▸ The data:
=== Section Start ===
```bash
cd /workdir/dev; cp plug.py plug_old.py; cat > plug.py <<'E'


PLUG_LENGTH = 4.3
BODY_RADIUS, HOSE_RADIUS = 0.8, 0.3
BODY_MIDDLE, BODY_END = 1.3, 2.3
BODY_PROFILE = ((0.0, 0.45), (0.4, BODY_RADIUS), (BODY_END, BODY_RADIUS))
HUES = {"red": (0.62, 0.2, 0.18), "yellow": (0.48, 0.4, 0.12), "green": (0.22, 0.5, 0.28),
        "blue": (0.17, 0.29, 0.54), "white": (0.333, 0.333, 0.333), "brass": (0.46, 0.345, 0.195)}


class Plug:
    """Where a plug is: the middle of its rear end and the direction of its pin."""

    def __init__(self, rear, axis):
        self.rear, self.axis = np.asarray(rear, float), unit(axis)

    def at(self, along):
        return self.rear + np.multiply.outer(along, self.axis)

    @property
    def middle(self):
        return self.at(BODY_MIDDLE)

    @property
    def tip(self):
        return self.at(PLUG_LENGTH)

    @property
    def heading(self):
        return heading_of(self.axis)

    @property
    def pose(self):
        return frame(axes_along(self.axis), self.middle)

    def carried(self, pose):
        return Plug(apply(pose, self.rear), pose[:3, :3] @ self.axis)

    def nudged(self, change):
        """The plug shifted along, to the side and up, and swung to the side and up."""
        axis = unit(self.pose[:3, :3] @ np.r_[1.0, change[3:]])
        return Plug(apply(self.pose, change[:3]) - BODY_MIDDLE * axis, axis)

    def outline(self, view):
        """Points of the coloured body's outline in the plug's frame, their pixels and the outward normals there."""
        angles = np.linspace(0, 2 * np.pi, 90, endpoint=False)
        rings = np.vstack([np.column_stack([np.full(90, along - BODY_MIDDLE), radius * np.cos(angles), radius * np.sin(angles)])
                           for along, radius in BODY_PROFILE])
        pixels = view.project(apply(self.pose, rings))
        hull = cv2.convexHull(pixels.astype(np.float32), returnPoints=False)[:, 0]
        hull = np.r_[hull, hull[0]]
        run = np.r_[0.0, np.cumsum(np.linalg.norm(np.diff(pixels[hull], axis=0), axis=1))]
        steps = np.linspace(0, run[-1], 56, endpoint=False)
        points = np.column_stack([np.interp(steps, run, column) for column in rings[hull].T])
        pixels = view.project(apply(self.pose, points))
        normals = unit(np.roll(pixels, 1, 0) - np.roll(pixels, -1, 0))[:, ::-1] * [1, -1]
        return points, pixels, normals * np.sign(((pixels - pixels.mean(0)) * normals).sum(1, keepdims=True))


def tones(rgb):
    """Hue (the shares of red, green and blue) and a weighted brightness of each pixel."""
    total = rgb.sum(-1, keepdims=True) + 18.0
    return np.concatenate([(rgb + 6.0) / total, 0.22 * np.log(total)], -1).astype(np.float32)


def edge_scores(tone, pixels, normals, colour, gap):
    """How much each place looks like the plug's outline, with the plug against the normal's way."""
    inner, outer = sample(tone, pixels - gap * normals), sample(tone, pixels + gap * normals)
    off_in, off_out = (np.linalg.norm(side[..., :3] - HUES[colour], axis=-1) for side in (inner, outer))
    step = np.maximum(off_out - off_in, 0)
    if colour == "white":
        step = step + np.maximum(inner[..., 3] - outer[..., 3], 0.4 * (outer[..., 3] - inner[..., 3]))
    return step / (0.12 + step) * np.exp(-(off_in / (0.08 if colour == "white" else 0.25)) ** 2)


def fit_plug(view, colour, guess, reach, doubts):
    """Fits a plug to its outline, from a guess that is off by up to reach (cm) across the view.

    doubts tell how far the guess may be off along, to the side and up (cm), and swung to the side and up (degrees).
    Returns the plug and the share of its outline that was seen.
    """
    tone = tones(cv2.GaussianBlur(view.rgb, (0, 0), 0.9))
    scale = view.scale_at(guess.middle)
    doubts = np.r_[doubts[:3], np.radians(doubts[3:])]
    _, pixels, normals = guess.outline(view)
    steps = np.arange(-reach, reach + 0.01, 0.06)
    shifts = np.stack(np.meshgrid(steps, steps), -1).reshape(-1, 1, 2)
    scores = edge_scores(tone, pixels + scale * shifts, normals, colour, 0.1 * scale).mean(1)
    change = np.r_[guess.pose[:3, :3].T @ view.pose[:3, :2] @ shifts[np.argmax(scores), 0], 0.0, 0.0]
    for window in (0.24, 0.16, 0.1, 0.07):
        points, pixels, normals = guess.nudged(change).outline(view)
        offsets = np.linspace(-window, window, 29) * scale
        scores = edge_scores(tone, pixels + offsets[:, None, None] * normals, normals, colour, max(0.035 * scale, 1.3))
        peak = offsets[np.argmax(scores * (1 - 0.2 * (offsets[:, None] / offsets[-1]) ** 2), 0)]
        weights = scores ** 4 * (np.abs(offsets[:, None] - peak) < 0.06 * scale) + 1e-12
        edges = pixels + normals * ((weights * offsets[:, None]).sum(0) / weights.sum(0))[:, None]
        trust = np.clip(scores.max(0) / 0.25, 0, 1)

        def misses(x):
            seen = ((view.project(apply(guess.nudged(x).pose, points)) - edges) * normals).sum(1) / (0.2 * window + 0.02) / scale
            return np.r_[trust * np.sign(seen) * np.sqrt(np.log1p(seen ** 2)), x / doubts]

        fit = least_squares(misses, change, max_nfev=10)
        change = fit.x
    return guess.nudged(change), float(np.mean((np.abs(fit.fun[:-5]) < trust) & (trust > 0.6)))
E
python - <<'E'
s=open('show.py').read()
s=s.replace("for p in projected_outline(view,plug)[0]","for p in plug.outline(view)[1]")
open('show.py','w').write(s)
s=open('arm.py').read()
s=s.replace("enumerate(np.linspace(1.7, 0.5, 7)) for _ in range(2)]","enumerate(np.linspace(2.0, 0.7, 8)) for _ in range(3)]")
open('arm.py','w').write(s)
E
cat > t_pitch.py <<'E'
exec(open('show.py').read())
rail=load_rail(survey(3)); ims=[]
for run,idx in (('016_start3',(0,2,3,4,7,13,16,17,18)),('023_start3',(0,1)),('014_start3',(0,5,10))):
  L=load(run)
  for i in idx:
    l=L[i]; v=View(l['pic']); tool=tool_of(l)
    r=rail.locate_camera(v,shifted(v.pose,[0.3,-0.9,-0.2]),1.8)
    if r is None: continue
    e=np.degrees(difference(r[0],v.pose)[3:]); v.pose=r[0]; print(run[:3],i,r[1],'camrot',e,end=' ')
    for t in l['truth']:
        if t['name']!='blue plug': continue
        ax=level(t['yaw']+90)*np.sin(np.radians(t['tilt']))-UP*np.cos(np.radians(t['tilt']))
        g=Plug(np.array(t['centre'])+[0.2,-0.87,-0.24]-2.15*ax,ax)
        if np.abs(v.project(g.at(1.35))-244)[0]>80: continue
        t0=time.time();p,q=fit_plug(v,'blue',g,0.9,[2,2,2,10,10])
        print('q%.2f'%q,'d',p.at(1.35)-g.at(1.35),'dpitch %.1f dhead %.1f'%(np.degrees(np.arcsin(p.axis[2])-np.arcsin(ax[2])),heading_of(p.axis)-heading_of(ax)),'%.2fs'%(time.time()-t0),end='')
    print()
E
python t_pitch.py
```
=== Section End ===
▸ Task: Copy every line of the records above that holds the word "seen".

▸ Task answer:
    Returns the plug and the share of its outline that was seen.
            seen = ((view.project(apply(guess.nudged(x).pose, points)) - edges) * normals).sum(1) / (0.2 * window + 0.02) / scale
            return np.r_[trust * np.sign(seen) * np.sqrt(np.log1p(seen ** 2)), x / doubts]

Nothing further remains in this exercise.